An image of "Nova Shudh Ghee" carton depicting a grazing cow.
Image from here

In the case of Sterling Agro Industries Limited vs ASR Trading Company, the Delhi High Court while dealing with a trademark infringement suit, imputed mala fide intention to ASR Trading’s (the Defendant) act of applying for a trademark registration. The impugned mark in question was “Novya” which was alleged to be similar to Sterling Agro’s (the Plaintiff) “Nova” mark. Given that trademark infringement suits over deceptively similar trademarks occur all the time, this post attempts to highlight when bad faith can be imputed to the act of registering a deceptively similar trademark. 

Facts of the Case

In this case, the Plaintiff, an incorporated company engaged in the manufacturing of dairy products under the trademark ‘NOVA,’ filed a suit against the Defendants for infringement and passing off of their registered trademark. The Plaintiff alleged that the Defendants, a partnership firm, were using the deceptively similar mark ‘NOVYA’ for identical goods, specifically Ghee, and imitating the Plaintiff’s packaging. The Plaintiff presented evidence of its long-standing use and registration of the ‘NOVA’ trademark, along with the distinct packaging featuring a blue background, a grazing cow, and the brand name.

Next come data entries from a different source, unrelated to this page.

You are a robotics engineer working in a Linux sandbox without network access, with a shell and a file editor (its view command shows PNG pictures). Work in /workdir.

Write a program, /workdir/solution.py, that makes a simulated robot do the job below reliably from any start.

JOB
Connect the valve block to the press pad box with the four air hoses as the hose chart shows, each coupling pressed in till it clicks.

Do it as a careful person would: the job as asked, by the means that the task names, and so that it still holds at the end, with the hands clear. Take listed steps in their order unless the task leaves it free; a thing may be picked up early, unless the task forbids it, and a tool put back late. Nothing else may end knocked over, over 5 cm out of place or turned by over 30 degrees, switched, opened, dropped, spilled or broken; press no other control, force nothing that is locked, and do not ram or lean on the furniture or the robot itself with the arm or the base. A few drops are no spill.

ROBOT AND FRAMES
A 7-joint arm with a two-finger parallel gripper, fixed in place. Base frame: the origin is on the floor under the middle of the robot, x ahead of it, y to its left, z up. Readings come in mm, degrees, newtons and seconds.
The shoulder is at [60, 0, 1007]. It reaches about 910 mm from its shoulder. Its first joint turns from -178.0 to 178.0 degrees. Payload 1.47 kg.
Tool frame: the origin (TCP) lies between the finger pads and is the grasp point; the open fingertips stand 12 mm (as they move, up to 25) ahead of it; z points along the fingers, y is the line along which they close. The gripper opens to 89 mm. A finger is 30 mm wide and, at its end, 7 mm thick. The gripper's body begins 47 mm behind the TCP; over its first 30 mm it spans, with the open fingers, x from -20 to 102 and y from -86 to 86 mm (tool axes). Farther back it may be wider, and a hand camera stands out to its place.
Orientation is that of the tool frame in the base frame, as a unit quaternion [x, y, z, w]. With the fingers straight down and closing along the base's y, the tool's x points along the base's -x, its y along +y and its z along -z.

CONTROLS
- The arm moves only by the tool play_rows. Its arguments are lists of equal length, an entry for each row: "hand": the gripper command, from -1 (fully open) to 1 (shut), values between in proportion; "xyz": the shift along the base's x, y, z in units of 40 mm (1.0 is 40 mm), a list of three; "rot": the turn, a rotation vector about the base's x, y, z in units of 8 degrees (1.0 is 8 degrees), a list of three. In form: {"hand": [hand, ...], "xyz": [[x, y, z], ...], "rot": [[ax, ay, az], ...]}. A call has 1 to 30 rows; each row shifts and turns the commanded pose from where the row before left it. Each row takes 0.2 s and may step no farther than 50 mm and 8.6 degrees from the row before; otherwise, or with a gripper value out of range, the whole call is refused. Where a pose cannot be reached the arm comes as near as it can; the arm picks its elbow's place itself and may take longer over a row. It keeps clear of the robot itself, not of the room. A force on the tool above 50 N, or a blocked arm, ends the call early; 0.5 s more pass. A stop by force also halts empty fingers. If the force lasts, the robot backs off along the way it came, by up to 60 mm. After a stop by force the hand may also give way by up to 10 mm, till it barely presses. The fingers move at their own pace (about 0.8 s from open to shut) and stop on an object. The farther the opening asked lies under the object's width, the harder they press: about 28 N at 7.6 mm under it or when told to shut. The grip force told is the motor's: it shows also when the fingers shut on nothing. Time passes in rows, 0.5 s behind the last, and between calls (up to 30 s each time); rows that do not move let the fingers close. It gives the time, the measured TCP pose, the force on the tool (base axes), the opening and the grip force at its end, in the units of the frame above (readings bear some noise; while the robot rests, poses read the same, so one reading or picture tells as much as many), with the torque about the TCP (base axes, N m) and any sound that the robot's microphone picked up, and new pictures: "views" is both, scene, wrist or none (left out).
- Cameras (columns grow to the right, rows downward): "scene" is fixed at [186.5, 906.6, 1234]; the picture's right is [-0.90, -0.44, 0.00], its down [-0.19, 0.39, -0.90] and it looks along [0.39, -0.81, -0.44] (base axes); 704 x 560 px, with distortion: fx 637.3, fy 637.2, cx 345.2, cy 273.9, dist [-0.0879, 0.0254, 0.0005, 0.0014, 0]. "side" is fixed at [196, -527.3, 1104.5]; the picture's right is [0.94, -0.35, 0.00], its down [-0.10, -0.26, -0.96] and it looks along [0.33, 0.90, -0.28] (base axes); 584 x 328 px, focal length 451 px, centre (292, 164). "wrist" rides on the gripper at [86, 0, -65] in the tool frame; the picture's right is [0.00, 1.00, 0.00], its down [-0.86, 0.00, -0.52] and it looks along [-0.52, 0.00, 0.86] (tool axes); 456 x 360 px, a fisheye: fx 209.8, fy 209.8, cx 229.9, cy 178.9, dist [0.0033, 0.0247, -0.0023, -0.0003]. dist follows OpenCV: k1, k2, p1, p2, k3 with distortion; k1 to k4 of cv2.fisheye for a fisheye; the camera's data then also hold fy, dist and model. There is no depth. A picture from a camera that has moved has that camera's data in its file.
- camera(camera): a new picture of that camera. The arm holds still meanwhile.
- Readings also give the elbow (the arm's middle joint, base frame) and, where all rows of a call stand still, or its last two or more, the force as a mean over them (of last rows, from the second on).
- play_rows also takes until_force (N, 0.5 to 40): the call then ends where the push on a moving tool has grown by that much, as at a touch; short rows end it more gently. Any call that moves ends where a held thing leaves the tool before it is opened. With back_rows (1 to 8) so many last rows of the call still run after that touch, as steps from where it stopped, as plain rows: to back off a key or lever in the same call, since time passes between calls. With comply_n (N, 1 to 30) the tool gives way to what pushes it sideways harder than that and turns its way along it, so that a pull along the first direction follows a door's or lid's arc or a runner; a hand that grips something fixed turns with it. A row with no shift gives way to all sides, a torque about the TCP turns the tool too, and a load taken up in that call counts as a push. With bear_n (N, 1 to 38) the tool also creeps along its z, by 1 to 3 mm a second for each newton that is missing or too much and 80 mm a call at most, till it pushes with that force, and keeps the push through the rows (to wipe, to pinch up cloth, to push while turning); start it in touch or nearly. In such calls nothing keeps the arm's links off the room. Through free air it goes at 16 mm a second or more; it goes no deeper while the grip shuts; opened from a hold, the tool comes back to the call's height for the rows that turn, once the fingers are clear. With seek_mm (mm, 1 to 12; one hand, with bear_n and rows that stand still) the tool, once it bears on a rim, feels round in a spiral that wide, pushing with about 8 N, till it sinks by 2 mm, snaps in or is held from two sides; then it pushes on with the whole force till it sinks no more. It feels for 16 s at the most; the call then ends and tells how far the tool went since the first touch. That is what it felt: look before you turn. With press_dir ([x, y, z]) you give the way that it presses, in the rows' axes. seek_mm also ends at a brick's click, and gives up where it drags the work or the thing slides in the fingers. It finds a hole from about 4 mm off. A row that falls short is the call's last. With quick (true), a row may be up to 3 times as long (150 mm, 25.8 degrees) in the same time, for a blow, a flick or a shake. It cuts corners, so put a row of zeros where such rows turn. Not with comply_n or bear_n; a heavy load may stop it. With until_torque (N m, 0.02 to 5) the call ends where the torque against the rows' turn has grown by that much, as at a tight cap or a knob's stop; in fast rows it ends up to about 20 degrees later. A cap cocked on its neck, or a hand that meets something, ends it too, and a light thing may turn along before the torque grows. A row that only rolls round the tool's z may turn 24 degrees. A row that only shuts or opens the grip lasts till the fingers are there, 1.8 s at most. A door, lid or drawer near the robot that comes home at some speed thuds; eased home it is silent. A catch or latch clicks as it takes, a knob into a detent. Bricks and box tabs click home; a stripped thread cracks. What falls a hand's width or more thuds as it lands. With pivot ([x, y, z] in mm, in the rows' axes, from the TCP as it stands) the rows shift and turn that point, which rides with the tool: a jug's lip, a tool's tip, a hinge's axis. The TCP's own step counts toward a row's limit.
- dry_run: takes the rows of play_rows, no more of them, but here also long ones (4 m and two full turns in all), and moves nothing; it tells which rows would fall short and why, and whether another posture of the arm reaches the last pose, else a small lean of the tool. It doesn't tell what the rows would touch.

The Court granted an interim injunction in favour of the Plaintiff and appointed a Local Commissioner to inspect the Defendants’ premises, resulting in the recovery of an empty box of the contested product. In their written statement, the Defendants claimed distinctions between the marks and denied any unlawful activities, asserting that their trademark application for ‘NOVYA’ covered a broader range of goods, and commercial activities had not yet commenced.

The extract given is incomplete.